Я швыряю в пылающий костер оторванную голову моей старой куклы Джек. Он с ревом окутывает ее пламенем.
– Это символ моего детства, – говорю я, – он летит в огонь, потому что теперь мне надо двигаться дальше. Я хочу собственных детей.
Вслед за этими словами на меня лавиной обрушивается понимание того, что это чистая правда.
Ирвин смотрит на меня и берет за руку, его глаза сияют в отблесках костра.
– Я тоже этого хочу, – говорит он, – поэтому давай заведем их без промедления. У меня нет ни малейшего желания ждать.
«Вот он, миг вечности», – думаю я, даже больше, чем наша помолвка или наш совместный приезд в Сандайл. Теперь мы в одной упряжке – раз и навсегда.
Джек не произносит ни слова. Лишь смотрит на голову куклы, объятой багровым пламенем и осыпающейся угольной пылью.

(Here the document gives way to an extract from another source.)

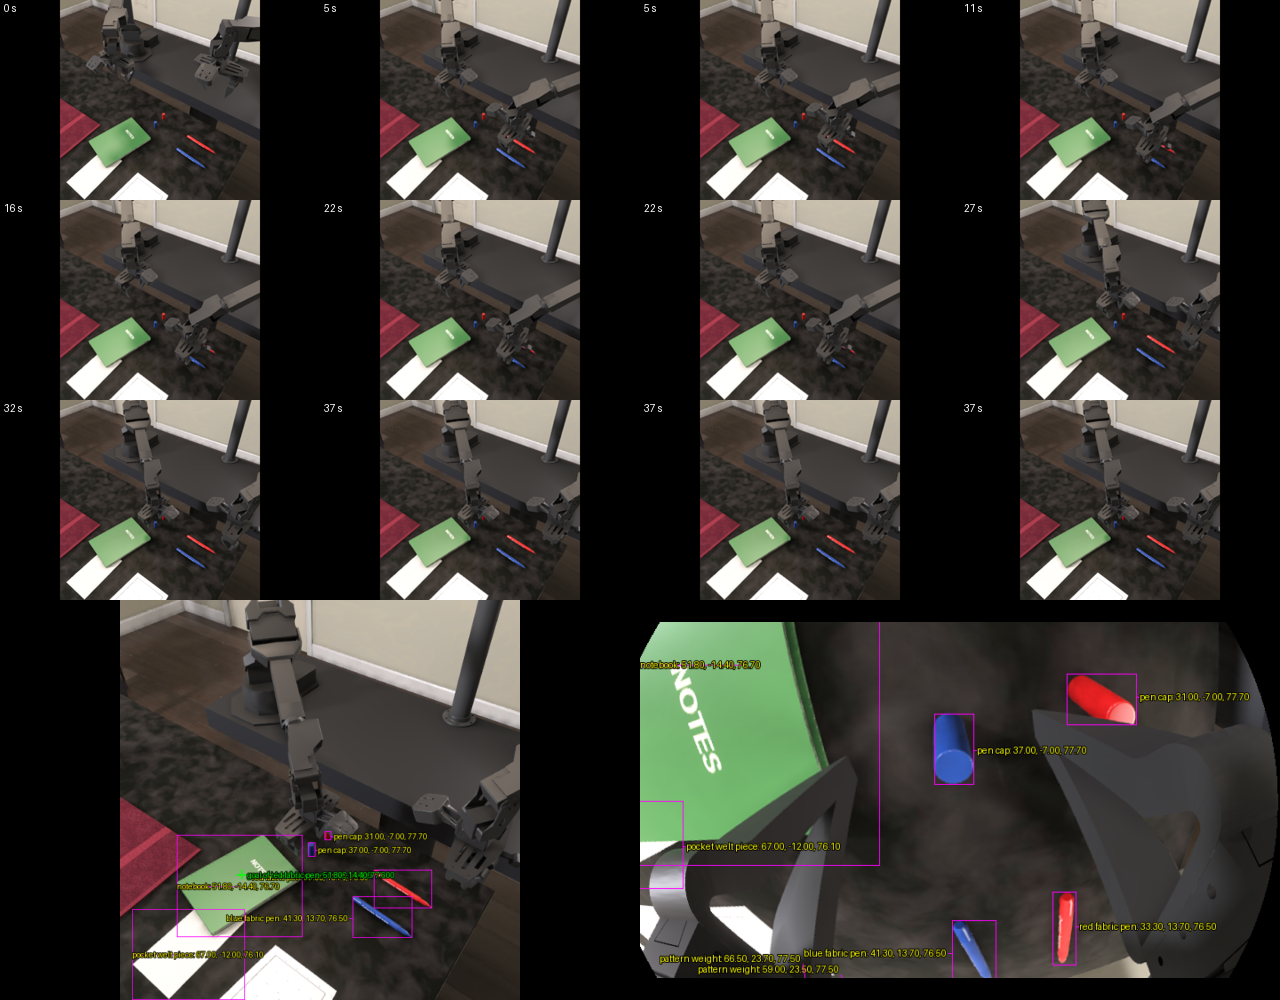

На лице Мии отражается потрясение. Потом она встает, обходит костер и обнимает меня. Руки у нее сильные, и впервые в жизни я чувствую, что могу принять ее любовь совершенно свободно, без всяких вопросов. Я замышляла против них подлый заговор, но в какой-то момент он обрел черты реальности. Мой взор устремлен вдаль, губы расплываются в улыбке, как я надеюсь, загадочной и материнской.
– Не делай этого, – шепчет она мне на ухо, – прошу тебя.
– Чего именно? – отстраняюсь я, глядя на нее в упор.
– Не делай этого, Роб, – говорит она.
Я качаю головой, протягиваю Ирвину руку и холодно произношу:
– Меня уже ноги не держат. Думаю, нам пора отправиться на покой.
Все эти изнурительные игры меня утомили. Я сама их начала, но ситуация вышла из-под контроля. «Мне лишь хочется, чтобы все было нормально», – мелькает в голове возмущенная мысль. Ну почему у меня это никогда не получается?
По занесенной песком тропе мы с Ирвином бредем к пристройке. Когда рядом нет ни Фэлкона, ни Мии, к нам немного возвращается былое веселье. Нас все еще не отпускает хмель от виски, пламени костра и грандиозности принятого нами решения.
Из мрака выступает тень. Я вскрикиваю и прижимаюсь к Ирвину, в груди вспыхивает ужас, чуть приглушенный парами виски.
– Ты поступила плохо, – говорит Павел, – я про голову куклы. Ты ранила ее чувства.
– Да она плевать на меня хотела, – возражаю я.
Павел качает головой, и у меня внутри все сжимается. Разочаровывать его для меня по какой-то непонятной причине невыносимо.
– Слушай-ка, – говорит Ирвин, – это все потому, что ты остался без чаевых, когда поднес наши сумки?
Потом роется в кармане и добавляет:
– Пятерки хватит? Ну, не жадничай.
После чего протягивает купюру. Павел на него – ноль внимания.